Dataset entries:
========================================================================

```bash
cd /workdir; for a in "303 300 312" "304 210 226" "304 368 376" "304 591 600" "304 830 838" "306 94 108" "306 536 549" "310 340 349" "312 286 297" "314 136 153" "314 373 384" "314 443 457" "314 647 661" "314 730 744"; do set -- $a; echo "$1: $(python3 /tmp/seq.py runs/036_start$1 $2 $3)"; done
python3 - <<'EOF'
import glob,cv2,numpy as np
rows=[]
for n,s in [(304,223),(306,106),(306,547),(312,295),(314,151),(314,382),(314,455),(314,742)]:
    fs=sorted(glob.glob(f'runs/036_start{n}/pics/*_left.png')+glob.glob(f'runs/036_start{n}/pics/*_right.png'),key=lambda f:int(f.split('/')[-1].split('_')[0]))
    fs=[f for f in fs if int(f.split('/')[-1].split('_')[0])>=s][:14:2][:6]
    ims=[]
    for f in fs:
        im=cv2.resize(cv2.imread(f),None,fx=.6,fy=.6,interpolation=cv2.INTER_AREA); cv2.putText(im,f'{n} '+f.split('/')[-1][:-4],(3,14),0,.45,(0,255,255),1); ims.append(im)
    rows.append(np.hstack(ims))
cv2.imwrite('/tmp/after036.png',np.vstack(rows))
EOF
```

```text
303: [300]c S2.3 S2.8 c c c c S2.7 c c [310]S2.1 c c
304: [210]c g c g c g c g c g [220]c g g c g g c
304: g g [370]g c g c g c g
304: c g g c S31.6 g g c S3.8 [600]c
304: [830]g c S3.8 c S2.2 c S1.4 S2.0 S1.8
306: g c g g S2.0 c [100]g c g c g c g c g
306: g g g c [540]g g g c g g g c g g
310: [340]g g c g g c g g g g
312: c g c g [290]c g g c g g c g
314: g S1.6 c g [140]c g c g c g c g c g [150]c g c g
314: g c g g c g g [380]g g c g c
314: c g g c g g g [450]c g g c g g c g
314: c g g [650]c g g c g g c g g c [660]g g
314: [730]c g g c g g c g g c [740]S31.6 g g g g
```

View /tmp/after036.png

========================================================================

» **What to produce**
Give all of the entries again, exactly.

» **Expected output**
```bash
cd /workdir; for a in "303 300 312" "304 210 226" "304 368 376" "304 591 600" "304 830 838" "306 94 108" "306 536 549" "310 340 349" "312 286 297" "314 136 153" "314 373 384" "314 443 457" "314 647 661" "314 730 744"; do set -- $a; echo "$1: $(python3 /tmp/seq.py runs/036_start$1 $2 $3)"; done
python3 - <<'EOF'
import glob,cv2,numpy as np
rows=[]
for n,s in [(304,223),(306,106),(306,547),(312,295),(314,151),(314,382),(314,455),(314,742)]:
    fs=sorted(glob.glob(f'runs/036_start{n}/pics/*_left.png')+glob.glob(f'runs/036_start{n}/pics/*_right.png'),key=lambda f:int(f.split('/')[-1].split('_')[0]))
    fs=[f for f in fs if int(f.split('/')[-1].split('_')[0])>=s][:14:2][:6]
    ims=[]
    for f in fs:
        im=cv2.resize(cv2.imread(f),None,fx=.6,fy=.6,interpolation=cv2.INTER_AREA); cv2.putText(im,f'{n} '+f.split('/')[-1][:-4],(3,14),0,.45,(0,255,255),1); ims.append(im)
    rows.append(np.hstack(ims))
cv2.imwrite('/tmp/after036.png',np.vstack(rows))
EOF
```

```text
303: [300]c S2.3 S2.8 c c c c S2.7 c c [310]S2.1 c c
304: [210]c g c g c g c g c g [220]c g g c g g c
304: g g [370]g c g c g c g
304: c g g c S31.6 g g c S3.8 [600]c
304: [830]g c S3.8 c S2.2 c S1.4 S2.0 S1.8
306: g c g g S2.0 c [100]g c g c g c g c g
306: g g g c [540]g g g c g g g c g g
310: [340]g g c g g c g g g g
312: c g c g [290]c g g c g g c g
314: g S1.6 c g [140]c g c g c g c g c g [150]c g c g
314: g c g g c g g [380]g g c g c
314: c g g c g g g [450]c g g c g g c g
314: c g g [650]c g g c g g c g g c [660]g g
314: [730]c g g c g g c g g c [740]S31.6 g g g g
```

View /tmp/after036.png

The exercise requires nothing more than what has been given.